Pero hace unos días, al pasar por el mismo sitio, un amigo que viajaba conmigo escuchó mis palabras y me preguntó porque no lo hacía de una vez, a lo cual respondí que de tanto desearlo se había convertido en una eterna ilusión, un deseo inconcluso, que aprendí a disfrutarlo más como a un viejo anhelo.

Mi acompañante mi miró sin entender nada, y detuvo el auto a orillas de la carretera.

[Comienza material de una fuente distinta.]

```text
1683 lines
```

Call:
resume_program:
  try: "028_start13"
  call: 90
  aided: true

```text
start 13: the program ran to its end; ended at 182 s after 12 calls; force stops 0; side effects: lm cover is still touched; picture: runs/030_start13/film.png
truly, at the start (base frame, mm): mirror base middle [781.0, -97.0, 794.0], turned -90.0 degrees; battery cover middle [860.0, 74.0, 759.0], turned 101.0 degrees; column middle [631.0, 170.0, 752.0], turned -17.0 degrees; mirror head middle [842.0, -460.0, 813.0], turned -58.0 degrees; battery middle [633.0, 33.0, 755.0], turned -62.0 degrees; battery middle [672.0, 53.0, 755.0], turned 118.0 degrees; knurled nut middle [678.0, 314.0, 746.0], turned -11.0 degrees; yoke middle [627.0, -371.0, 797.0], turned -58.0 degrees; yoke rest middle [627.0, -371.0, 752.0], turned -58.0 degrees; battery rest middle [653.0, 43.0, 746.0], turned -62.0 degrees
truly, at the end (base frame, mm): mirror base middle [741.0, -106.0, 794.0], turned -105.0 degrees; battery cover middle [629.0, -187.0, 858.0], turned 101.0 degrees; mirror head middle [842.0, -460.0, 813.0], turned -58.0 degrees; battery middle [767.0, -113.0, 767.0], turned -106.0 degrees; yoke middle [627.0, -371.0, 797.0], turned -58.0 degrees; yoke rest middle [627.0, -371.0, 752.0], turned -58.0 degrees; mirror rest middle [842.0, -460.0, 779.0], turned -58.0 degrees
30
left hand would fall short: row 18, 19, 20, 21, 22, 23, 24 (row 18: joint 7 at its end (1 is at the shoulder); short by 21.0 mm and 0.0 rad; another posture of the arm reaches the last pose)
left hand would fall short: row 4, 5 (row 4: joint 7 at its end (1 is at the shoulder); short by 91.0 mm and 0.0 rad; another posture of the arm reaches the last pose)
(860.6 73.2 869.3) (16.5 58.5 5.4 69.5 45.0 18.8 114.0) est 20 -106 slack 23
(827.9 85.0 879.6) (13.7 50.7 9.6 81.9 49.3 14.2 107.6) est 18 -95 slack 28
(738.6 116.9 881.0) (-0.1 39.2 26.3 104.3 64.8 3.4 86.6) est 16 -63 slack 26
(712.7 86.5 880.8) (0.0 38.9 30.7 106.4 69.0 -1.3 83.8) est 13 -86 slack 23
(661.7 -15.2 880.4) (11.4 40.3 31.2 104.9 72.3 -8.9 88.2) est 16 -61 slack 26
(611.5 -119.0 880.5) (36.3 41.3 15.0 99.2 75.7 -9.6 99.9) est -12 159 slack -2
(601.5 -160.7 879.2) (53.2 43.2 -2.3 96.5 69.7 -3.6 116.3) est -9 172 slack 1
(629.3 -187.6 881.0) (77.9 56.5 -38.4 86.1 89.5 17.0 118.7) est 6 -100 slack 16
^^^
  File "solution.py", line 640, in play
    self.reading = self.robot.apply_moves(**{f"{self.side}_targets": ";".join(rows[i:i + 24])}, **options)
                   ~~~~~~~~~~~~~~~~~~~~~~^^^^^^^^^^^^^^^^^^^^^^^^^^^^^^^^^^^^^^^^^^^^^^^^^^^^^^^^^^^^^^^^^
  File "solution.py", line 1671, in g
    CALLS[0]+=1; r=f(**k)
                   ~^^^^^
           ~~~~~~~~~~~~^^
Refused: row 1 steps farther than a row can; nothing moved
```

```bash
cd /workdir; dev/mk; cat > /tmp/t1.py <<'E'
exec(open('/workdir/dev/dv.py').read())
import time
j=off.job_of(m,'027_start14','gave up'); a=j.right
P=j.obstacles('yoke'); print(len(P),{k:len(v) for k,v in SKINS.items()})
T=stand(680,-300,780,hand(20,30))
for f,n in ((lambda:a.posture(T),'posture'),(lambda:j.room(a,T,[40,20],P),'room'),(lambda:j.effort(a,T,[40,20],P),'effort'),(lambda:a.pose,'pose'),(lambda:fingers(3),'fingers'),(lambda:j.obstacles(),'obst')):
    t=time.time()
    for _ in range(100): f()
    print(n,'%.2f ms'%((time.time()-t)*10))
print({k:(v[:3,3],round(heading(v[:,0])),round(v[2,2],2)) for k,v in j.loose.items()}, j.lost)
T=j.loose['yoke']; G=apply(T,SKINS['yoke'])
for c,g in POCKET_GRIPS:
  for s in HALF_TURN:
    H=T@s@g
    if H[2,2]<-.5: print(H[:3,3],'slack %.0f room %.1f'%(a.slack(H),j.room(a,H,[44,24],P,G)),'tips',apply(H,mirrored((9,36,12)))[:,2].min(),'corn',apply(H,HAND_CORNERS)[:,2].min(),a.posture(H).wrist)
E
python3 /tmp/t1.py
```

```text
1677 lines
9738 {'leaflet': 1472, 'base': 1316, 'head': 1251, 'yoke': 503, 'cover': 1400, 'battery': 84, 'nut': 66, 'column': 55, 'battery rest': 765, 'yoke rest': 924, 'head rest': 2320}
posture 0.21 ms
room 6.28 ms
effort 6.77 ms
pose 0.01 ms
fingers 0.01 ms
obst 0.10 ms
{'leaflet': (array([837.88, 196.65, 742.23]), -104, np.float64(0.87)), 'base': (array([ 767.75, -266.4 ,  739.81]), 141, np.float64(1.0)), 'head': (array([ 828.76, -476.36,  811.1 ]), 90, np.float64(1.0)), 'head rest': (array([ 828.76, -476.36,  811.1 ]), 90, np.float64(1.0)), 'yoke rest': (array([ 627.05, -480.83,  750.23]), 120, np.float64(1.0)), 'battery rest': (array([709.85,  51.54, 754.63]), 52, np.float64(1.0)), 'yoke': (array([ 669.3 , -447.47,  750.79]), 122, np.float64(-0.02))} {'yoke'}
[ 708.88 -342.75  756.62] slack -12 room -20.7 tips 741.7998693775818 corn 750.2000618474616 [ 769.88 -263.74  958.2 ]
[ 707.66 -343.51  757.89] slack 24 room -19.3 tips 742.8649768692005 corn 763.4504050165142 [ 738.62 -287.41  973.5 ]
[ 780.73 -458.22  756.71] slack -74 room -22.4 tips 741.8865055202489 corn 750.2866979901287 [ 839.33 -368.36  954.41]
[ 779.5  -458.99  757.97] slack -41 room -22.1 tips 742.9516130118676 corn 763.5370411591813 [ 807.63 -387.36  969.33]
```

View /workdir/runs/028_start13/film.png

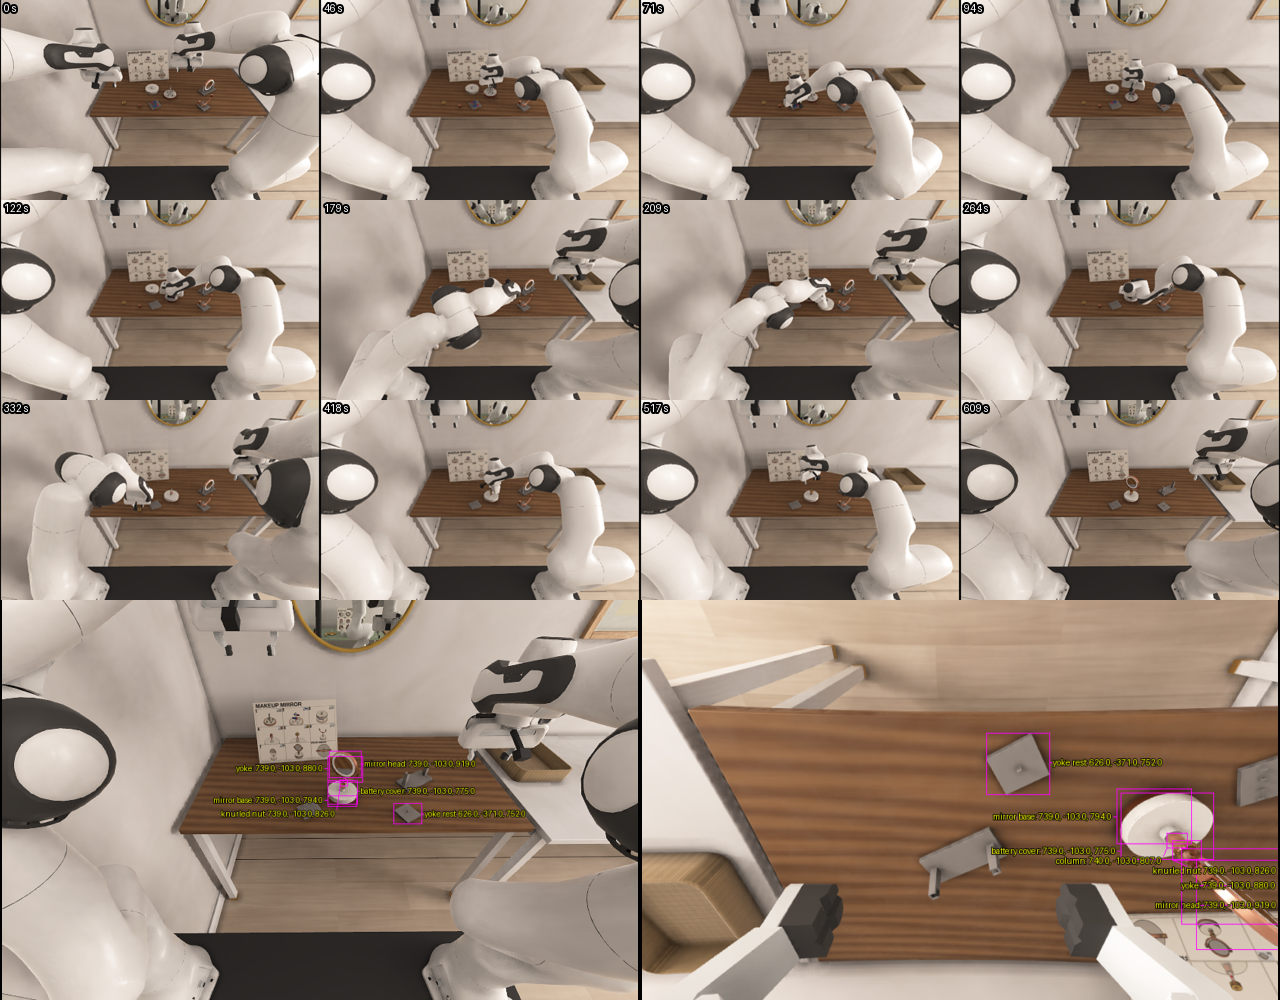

A lo lejos se veía la playa y el viejo muelle de cemento. “¡Dale, corre!, que la vida no espera”, me dijo.

Me invadió un fuerte sentimiento de libertad. Bajé por el costado del puente que pasa por el río Jibacoa –creo que así se llama-, y a pesar de no hallar camino prácticamente volé por encima de los arbustos, hasta descender a una carretera polvorienta.

Seguí corriendo, agitado y temeroso. Temí que la playa o el muelle no fueran gran cosa. Que las expectativas creadas sobre el lugar se hiciera añicos. Pero sucedió todo lo contrario.

El muelle, a pesar de la ira de las olas, resiste. A la playa le
atraviesa un pequeño canal, que se comunica con un río.

Un cártel prohíbe escalar el muelle, pero yo quería tomar una foto justo cuando impactaban las olas. Ni corto ni perezoso me subí en la estructura y como la playa estaba desierta, nadie me lo prohibiría.

Enseguida pensé en cuántos lugares hermosos me quedan por conocer, y también me prometí regresar.